In the late 1950s, scientists developed a new way to build computers that replaced a room full of vacuum tubes with a device that could fit on a finger tip. The secret was to “print” all the
necessary information-processing components and connections onto chips of silicon known as integrated circuits.

Fifty years later, a parallel revolution is taking place in the life sciences. But instead of building tiny computers, researchers like Richard Oleschuk at Queen’s University are attempting to reduce biology labs to chip-size.

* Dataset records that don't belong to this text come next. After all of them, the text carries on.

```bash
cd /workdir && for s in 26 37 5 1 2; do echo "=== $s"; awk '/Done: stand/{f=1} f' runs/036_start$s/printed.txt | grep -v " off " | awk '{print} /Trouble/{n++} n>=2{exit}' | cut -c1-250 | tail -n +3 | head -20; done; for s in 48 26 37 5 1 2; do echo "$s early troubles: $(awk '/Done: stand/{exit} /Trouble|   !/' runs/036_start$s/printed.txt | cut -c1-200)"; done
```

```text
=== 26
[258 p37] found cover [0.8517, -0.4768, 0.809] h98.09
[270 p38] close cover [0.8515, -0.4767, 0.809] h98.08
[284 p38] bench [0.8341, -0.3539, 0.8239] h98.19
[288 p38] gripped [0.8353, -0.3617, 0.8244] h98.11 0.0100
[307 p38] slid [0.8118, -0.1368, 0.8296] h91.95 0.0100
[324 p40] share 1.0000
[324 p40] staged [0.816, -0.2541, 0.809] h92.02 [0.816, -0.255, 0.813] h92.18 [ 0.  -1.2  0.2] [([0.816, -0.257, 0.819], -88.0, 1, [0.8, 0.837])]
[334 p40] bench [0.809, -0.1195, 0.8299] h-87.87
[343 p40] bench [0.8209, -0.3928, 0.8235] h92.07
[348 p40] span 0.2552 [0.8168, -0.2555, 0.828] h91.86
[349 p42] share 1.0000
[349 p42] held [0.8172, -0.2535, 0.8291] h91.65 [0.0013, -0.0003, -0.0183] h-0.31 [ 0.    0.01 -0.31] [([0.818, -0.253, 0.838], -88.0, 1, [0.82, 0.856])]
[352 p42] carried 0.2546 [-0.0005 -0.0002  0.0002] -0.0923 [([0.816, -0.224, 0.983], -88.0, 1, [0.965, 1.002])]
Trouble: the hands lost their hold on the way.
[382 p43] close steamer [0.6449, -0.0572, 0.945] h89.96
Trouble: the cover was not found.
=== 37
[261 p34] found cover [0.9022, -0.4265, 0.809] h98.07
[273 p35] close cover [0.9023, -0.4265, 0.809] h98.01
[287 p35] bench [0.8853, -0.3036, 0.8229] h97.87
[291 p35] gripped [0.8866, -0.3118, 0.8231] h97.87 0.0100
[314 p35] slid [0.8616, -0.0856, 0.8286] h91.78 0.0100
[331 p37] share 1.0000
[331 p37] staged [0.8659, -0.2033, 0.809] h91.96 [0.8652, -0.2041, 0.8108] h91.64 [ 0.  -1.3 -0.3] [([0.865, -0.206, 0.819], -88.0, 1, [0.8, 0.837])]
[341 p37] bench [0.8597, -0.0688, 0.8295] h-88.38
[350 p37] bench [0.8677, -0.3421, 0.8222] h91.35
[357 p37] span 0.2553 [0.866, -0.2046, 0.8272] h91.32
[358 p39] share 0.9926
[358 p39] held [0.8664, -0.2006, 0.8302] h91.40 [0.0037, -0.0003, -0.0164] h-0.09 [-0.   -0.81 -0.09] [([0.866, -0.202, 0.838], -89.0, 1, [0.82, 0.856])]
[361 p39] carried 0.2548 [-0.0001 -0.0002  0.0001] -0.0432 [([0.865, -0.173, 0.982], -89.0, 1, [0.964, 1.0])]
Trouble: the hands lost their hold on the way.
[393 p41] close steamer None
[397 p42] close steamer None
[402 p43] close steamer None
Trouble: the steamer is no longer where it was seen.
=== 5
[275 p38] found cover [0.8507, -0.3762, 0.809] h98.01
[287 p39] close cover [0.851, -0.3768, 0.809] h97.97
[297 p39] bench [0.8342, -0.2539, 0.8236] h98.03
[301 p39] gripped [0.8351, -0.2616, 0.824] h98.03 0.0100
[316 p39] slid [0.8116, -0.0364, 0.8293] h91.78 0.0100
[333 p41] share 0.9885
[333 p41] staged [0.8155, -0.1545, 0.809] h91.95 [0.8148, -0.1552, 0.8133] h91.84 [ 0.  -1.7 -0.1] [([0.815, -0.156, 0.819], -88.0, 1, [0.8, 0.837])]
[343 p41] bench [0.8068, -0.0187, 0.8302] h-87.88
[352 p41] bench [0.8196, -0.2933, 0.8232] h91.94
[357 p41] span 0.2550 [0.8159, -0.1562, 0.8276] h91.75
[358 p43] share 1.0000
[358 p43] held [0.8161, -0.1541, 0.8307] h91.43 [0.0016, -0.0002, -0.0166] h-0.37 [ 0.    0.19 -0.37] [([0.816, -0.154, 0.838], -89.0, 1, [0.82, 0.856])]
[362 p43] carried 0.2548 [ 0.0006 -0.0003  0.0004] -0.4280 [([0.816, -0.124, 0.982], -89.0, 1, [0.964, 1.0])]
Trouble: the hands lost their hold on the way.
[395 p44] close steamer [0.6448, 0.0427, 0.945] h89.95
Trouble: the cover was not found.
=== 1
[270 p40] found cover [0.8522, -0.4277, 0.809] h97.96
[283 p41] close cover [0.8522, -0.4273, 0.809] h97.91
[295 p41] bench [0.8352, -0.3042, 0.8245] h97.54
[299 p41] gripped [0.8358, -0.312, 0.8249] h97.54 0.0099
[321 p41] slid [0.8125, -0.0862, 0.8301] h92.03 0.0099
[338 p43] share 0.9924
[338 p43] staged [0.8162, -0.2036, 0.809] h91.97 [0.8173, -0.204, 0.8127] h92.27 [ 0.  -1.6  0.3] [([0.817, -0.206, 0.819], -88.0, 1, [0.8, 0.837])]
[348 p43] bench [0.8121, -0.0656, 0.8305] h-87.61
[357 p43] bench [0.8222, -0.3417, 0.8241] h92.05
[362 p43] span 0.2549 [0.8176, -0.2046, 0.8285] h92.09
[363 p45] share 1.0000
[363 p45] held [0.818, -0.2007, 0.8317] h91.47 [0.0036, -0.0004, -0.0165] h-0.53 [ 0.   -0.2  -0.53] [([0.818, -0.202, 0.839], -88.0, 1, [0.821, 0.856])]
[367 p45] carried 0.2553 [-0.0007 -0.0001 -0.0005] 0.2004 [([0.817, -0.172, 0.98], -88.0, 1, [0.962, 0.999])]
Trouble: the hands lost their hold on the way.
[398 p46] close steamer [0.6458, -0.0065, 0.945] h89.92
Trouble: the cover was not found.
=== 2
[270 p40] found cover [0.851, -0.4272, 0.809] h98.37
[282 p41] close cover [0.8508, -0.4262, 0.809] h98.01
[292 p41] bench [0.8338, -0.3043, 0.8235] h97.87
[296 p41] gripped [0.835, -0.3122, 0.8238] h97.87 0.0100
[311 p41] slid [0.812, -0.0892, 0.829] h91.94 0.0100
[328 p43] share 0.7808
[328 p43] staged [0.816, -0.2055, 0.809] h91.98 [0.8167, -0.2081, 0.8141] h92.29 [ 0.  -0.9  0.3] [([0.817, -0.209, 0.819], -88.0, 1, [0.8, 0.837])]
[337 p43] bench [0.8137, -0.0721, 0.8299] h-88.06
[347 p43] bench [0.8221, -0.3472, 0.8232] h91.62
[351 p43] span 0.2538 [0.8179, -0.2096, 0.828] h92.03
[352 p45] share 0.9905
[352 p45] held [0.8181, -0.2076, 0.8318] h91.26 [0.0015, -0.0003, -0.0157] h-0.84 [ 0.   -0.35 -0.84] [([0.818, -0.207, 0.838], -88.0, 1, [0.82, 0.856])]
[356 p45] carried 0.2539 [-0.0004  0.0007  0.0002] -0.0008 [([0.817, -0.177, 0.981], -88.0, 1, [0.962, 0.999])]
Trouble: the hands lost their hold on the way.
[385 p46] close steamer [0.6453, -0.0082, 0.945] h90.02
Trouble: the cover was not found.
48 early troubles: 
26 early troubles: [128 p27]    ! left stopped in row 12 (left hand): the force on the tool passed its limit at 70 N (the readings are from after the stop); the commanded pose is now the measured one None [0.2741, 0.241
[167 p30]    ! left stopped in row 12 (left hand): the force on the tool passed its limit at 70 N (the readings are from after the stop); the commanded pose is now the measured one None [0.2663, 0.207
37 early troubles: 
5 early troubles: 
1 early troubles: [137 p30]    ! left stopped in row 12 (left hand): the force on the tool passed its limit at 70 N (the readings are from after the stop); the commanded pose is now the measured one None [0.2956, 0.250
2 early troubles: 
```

The new technology still depends on imprinting layers of miniscule components onto glass, plastic or silicon. But while the maze of an integrated circuit consists of tiny electronic devices that move electrical charges around, a “lab-on-a chip” is a microscopic labyrinth of channels, pumps, valves, filters and reservoirs that transport and process liquid. The emerging science of designing such systems is known as “microfluidics.”

“What we’re doing,” explains Dr. Oleschuk, “is to put a number of sample preparation methods all on one tiny device. For example, if you have some cells you’re interested in analysing for their contents. you could put some of them into one these chips.” The channels in the chip would move the liquid containing the cells around to different components, which would perform the work normally done in a full-size lab: break open the cells, separate their contents into various components, and then expose those components to test substances that reveal the presence, for example, of a particular disease.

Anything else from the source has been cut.